Vers une gouvernance améliorée des systèmes agentiques

Pour répondre à ces défis, l’étude suggère plusieurs axes d’amélioration. La première consiste à renforcer la formation et l’éducation des cadres responsables, afin de réduire les lacunes de connaissances sur les cadres normatifs et les bonnes pratiques de gouvernance. Cela inclut une sensibilisation aux principes éthiques, à la gestion des risques et aux standards internationaux applicables à l’IA.

La seconde priorité est d’élargir l’engagement des parties prenantes au sein des processus de conception et de déploiement des politiques d’IA responsable. En intégrant les perspectives des métiers, de la conformité, de la sécurité et des fonctions juridiques, les organisations peuvent mieux anticiper les enjeux globaux liés à l’IA agentique et construire des cadres de gouvernance plus inclusifs et cohérents.

Enfin, l’étude appelle à un équilibre plus stratégique entre les mécanismes de contrôle technique et les structures de gouvernance organisationnelle. Une telle démarche permettrait d’articuler des pratiques robustes de supervision avec une culture de responsabilité partagée, améliorant ainsi la résilience des organisations face aux risques émergents de l’IA agentique.

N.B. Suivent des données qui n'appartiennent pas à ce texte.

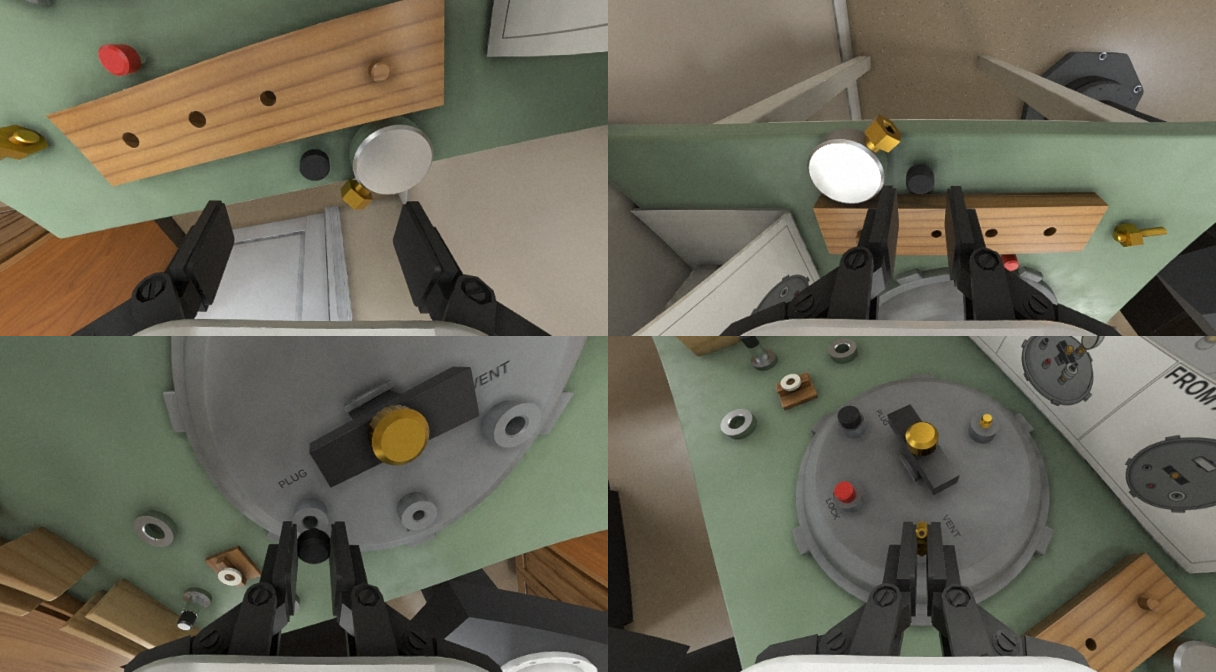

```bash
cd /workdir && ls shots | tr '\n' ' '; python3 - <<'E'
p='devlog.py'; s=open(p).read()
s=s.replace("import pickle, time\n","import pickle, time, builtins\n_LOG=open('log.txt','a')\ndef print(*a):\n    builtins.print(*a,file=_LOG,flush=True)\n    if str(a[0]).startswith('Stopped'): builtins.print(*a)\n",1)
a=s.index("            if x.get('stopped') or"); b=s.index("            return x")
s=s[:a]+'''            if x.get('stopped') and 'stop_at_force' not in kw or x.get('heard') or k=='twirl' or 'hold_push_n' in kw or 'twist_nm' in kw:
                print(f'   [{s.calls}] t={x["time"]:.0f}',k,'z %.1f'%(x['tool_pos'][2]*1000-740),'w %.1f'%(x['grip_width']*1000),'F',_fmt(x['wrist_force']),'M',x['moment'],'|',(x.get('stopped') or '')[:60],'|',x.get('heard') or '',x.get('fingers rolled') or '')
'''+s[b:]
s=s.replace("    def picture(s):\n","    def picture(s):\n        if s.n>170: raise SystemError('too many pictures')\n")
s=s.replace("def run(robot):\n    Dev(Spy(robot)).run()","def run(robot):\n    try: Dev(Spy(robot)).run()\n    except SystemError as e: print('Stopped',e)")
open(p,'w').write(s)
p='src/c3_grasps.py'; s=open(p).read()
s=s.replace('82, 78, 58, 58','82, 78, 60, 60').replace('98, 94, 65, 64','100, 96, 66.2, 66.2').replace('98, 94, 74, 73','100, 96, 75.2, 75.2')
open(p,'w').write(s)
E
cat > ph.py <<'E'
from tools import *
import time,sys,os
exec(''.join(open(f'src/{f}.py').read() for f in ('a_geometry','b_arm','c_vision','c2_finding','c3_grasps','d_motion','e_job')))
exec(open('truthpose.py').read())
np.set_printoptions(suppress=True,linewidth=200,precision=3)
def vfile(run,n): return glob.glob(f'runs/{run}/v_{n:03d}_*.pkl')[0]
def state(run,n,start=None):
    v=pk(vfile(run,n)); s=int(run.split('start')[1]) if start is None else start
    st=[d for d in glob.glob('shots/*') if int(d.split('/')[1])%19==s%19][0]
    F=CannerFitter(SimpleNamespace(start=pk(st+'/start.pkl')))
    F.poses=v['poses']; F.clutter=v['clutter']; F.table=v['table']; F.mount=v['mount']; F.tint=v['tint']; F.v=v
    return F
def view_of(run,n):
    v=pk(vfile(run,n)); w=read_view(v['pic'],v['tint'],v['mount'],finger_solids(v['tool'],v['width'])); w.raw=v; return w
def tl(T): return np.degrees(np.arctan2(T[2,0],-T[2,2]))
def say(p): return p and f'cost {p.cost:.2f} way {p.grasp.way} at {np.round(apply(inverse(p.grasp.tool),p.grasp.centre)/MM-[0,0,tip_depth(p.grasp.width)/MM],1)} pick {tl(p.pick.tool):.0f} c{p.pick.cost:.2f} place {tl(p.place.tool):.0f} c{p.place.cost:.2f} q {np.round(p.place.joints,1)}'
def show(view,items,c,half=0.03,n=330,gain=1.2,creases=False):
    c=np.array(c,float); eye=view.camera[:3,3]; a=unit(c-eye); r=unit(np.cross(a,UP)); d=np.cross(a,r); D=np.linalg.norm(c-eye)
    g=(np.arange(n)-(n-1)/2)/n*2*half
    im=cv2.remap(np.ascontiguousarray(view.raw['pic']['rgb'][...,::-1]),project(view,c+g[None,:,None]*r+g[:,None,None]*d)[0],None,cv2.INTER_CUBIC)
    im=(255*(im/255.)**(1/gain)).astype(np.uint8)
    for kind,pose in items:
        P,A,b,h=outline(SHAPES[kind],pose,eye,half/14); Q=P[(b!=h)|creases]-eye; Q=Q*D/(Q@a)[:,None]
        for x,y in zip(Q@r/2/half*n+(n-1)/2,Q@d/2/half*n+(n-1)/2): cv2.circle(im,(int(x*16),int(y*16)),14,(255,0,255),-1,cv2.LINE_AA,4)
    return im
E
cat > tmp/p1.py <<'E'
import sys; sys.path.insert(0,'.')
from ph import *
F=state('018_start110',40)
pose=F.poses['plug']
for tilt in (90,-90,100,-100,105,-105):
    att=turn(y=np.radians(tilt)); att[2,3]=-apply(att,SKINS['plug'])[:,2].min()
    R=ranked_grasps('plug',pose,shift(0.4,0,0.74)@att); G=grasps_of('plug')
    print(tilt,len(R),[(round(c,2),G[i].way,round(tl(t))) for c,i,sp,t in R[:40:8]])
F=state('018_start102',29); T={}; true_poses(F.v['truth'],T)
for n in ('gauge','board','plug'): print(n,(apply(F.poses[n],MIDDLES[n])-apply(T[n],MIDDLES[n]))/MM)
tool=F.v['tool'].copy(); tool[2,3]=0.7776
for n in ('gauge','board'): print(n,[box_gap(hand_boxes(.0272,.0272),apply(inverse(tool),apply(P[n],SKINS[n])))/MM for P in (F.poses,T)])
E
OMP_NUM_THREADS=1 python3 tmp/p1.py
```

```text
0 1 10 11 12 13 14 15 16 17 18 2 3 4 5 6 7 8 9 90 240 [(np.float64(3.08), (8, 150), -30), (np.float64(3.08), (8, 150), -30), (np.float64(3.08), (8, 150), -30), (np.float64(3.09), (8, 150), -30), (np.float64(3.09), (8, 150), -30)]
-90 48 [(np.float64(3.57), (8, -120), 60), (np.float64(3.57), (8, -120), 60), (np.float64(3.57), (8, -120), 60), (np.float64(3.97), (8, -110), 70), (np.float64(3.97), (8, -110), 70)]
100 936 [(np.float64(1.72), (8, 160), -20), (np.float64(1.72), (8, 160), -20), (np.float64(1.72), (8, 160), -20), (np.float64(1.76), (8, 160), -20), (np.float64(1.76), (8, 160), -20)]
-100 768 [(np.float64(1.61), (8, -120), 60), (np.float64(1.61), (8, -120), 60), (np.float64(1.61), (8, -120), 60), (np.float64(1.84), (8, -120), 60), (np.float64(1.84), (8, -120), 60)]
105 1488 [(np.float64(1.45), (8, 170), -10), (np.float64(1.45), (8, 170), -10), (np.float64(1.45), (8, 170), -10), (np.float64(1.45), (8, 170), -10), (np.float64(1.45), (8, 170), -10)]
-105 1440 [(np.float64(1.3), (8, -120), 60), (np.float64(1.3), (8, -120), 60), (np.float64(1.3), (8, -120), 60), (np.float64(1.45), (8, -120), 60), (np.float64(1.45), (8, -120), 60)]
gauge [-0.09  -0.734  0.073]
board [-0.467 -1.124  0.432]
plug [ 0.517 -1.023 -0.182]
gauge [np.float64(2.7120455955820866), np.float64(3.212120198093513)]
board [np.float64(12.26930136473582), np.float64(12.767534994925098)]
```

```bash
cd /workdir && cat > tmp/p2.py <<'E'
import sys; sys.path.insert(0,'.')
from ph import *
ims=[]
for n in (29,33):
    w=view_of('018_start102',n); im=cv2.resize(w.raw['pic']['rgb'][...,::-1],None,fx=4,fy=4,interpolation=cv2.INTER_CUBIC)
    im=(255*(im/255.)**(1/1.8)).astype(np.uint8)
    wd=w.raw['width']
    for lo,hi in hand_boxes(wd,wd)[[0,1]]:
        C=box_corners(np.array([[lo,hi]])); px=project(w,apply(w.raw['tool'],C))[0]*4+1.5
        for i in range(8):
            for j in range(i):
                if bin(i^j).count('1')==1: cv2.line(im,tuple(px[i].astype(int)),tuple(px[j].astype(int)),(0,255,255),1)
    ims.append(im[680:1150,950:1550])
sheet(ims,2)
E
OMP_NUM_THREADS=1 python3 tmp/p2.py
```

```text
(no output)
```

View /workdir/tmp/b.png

Cette recherche qualitative montre que les principaux obstacles à l’adoption efficace de l’IA agentique ne sont pas uniquement techniques, mais résident dans des déficits de gouvernance et de compréhension parmi les cadres dirigeants. Aborder ces gaps est essentiel pour structurer des stratégies d’adoption durable, favoriser une gouvernance responsable et, ultimement, permettre aux organisations de saisir pleinement le potentiel transformateur de ces technologies.